In October 2004, BBL and St. Paul filed this action against the subcontractors and their insurers to recover the defense costs incurred and settlement payments made by St. Paul in the underlying actions. In their complaint, BBL and St. Paul alleged that the subcontractors' insurers breached their duties to defend and to indemnify BBL as an additional insured in the underlying actions, that the subcontractors breached their duties to provide contractual indemnification to BBL, and that the subcontractors are liable to BBL under common law contribution and indemnity theories. BBL and St. Paul filed a motion for partial summary judgment as to TIC's and Selective's duty to defend. Baldwin filed a motion for summary judgment as to BBL's claims for contractual and common law indemnity. In addition, Selective and National Union filed motions for summary judgment as to their alleged duties to defend and indemnify. The trial court held a hearing on the motions, after which it denied BBL's and St. Paul's motion for partial summary judgment and granted the other parties' motions for summary judgment. In doing so, the trial court dismissed all of BBL's and St. Paul's claims. This appeal followed.

1. BBL and St. Paul contend that the trial court erred in finding that insurers TIC and Selective had no duty to defend BBL and the owners as additional insureds in the underlying actions. We agree.

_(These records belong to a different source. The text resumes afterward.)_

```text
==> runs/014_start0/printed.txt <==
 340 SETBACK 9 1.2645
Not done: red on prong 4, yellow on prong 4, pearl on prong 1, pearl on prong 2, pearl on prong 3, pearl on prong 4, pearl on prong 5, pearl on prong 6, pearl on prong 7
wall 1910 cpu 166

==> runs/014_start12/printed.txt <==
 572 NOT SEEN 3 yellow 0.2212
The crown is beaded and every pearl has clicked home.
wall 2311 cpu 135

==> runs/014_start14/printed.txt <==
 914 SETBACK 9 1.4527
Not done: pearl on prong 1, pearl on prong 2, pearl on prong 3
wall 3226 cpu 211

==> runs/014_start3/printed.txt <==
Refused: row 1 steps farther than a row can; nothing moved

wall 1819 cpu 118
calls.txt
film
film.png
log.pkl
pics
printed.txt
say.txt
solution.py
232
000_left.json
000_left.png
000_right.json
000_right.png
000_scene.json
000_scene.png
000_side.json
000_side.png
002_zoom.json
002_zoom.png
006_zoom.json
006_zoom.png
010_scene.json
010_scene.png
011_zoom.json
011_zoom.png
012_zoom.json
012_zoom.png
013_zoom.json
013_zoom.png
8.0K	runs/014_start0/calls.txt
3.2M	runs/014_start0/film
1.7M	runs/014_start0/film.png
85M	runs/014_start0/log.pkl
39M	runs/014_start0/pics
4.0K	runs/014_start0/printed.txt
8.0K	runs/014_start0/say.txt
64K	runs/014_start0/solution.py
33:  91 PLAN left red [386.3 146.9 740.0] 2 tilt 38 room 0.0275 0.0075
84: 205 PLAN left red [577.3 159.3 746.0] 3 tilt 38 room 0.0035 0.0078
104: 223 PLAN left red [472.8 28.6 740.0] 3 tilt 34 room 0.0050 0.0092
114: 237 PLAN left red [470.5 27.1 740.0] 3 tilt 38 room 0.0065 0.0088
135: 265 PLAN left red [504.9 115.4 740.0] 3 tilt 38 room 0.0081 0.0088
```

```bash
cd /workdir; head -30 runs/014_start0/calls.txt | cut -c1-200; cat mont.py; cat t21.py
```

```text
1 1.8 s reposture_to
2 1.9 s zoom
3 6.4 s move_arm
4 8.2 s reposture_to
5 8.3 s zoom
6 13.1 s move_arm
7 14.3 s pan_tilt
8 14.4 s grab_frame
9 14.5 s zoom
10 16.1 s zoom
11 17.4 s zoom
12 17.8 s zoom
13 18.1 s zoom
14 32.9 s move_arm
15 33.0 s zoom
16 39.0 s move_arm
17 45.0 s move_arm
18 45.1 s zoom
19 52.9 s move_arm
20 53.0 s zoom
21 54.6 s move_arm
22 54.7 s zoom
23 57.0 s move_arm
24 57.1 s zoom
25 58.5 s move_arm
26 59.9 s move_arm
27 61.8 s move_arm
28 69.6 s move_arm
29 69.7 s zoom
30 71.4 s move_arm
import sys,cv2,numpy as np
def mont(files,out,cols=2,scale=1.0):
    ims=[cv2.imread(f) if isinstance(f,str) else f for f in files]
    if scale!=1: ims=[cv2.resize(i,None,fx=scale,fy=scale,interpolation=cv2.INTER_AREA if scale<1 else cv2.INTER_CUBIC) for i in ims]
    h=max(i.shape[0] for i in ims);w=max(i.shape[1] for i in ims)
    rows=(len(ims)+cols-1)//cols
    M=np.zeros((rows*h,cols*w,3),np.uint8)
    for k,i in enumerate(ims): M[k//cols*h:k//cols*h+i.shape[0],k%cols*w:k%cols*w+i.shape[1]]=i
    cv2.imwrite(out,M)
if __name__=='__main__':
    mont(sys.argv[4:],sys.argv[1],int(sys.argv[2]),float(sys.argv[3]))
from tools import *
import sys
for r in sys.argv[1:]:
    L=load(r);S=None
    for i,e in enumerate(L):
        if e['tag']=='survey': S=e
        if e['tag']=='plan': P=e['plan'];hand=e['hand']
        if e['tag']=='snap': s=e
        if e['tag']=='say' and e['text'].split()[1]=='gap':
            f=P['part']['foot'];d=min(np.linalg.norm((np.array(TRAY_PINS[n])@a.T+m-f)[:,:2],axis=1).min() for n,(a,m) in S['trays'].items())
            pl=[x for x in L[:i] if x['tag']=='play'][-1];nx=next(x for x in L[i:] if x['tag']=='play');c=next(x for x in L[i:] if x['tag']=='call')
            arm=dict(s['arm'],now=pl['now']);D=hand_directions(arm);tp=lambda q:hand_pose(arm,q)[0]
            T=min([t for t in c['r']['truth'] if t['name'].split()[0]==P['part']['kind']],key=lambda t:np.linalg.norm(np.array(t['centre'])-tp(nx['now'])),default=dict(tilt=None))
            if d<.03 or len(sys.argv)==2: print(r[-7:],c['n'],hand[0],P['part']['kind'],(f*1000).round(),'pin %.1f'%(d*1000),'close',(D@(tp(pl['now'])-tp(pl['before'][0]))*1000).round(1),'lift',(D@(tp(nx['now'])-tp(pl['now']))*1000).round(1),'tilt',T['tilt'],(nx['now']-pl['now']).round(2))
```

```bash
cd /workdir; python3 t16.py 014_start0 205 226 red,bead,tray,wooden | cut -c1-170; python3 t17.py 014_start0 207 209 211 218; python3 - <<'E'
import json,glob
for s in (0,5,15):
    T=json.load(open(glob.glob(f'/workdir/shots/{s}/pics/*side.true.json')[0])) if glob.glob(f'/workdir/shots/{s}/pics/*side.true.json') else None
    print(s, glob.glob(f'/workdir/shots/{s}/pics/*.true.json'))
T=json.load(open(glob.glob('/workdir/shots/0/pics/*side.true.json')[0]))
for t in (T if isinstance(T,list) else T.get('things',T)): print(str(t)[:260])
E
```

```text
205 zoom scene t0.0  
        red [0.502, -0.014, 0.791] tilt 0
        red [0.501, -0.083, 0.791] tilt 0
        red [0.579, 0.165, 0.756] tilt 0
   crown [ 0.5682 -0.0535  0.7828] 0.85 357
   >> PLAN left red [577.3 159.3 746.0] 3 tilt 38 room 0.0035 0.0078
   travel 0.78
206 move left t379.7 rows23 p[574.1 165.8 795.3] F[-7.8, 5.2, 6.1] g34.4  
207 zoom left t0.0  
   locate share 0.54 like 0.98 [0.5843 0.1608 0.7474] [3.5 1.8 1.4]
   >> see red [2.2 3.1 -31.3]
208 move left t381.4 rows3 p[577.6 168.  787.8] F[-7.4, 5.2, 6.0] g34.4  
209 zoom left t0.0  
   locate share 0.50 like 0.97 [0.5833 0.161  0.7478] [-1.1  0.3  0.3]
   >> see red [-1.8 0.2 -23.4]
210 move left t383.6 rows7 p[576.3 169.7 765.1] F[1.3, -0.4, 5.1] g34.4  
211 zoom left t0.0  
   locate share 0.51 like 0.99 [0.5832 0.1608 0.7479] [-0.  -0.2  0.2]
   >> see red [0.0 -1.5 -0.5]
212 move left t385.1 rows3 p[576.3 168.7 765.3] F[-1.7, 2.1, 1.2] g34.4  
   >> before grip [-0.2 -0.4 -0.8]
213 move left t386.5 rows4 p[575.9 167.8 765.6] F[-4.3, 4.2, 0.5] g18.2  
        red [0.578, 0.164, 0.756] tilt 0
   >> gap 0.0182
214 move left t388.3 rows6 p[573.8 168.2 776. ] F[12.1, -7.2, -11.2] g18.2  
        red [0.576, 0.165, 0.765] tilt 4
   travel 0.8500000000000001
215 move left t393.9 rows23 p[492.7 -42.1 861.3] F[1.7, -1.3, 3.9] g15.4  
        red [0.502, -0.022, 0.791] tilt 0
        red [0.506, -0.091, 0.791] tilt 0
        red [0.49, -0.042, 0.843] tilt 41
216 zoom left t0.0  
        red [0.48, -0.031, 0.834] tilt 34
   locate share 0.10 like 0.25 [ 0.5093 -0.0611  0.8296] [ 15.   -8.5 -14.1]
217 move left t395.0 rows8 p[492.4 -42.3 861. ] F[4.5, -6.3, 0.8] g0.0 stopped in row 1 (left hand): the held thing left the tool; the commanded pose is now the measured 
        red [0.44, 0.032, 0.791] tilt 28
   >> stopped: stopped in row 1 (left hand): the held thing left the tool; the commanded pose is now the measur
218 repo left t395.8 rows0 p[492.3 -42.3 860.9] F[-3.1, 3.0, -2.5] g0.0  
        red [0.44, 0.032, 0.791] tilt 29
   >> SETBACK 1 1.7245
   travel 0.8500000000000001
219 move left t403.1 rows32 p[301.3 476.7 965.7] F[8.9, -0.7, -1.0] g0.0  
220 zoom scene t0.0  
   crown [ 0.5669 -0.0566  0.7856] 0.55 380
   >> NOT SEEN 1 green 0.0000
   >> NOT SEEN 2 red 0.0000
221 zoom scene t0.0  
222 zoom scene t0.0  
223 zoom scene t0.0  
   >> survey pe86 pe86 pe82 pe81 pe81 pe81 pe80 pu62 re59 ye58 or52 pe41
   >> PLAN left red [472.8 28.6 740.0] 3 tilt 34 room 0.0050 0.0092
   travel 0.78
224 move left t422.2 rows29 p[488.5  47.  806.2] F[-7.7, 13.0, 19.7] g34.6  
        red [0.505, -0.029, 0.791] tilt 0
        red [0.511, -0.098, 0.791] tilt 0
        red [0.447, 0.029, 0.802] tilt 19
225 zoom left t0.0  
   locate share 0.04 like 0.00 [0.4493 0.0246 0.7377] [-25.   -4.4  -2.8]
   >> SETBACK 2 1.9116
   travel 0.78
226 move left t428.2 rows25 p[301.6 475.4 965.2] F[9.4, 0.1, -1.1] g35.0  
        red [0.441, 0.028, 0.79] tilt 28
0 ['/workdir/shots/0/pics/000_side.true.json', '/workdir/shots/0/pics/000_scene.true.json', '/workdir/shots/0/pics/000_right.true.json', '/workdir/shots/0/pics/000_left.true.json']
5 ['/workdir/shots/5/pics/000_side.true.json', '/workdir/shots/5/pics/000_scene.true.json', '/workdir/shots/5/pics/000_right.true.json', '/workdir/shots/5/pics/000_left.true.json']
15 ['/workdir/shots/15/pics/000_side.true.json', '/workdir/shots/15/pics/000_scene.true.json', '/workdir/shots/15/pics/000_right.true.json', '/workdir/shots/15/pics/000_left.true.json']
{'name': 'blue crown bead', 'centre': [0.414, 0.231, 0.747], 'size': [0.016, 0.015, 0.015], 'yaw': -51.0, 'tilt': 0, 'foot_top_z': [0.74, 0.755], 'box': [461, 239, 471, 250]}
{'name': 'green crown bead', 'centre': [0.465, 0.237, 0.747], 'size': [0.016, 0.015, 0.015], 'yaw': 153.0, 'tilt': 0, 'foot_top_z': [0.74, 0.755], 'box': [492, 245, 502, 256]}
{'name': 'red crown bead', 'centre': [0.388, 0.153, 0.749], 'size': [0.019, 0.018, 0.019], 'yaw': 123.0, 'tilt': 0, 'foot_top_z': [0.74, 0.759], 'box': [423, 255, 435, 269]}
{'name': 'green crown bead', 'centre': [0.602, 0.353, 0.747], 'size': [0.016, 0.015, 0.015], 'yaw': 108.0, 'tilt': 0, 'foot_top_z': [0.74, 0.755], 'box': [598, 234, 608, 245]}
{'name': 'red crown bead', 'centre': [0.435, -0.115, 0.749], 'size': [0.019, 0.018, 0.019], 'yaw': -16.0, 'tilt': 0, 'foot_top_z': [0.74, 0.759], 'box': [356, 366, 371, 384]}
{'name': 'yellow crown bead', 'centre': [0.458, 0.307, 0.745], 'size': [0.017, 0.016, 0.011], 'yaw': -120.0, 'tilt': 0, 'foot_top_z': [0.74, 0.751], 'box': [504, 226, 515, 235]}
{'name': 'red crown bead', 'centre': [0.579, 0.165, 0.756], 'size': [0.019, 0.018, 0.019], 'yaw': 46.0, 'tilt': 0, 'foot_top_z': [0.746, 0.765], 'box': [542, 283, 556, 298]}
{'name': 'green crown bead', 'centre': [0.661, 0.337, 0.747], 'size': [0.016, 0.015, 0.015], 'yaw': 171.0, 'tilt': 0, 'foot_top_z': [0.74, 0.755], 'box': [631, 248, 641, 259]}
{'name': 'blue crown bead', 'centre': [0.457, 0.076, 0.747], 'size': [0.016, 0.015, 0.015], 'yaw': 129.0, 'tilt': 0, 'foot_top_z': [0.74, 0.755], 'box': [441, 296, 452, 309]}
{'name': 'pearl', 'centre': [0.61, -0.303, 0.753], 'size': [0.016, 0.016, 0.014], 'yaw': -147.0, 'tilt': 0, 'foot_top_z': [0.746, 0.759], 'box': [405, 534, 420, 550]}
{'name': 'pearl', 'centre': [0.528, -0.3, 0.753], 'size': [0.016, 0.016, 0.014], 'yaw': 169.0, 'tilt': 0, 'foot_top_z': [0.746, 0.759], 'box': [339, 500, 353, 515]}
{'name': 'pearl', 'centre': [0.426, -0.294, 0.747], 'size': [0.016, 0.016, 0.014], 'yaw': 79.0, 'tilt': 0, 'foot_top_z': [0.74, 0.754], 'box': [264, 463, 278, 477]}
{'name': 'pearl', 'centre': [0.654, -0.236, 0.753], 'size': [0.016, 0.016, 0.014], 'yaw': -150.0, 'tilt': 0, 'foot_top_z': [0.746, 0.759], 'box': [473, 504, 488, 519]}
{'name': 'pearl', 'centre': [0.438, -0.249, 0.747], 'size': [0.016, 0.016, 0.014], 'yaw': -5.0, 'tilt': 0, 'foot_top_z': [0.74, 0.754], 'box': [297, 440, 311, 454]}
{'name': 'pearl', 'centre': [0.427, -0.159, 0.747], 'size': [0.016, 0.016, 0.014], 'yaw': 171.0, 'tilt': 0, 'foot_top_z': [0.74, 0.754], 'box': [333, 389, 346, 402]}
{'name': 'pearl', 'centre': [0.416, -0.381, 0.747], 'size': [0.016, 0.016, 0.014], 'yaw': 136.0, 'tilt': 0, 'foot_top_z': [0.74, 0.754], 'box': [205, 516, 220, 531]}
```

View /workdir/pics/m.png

(a) "An insurer's duty to defend turns on the language of the insurance contract and the allegations of the complaint asserted against the insured." City of Atlanta v. St. Paul Fire & Marine Ins. Co.4 "Construction of an insurance policy is governed by the ordinary rules of contract construction, and when the terms of a written contract are clear and unambiguous, the court is to look to the contract alone to find the parties' intent." (Punctuation omitted.) Scottsdale Ins. Co. v. Great American Assurance Co.5 "If the facts as alleged in the complaint even arguably bring the occurrence within the policy's coverage, the insurer has a duty to defend the action." City of Atlanta, supra, 231 Ga.App. at 207, 498 S.E.2d 782. Indeed, "[t]o excuse the duty to defend the petition must unambiguously exclude coverage under the policy, and thus, the duty to defend exists if the claim potentially comes within the policy. Where the claim is one of potential coverage, doubt as to liability and insurer's duty to defend should be resolved in favor of the insured." (Punctuation omitted.) Penn-America Ins. Co. v. Disabled American Veterans.6

Magnum's insurer, Selective, issued an endorsement to the primary CGL policy, which listed BBL and the owners as additional insureds. In addition, that endorsement provided: "WHO IS AN INSURED (Section II) is amended to include as an insured the person or organization shown in the Schedule as an insured but only with respect to liability arising out of your operations or premises owned by or rented to you." The primary CGL policy issued to Baldwin by its insurer, TIC, included an additional insured endorsement, which provided:

A. WHO IS INSURED (Section II) is amended to include as an insured any person or...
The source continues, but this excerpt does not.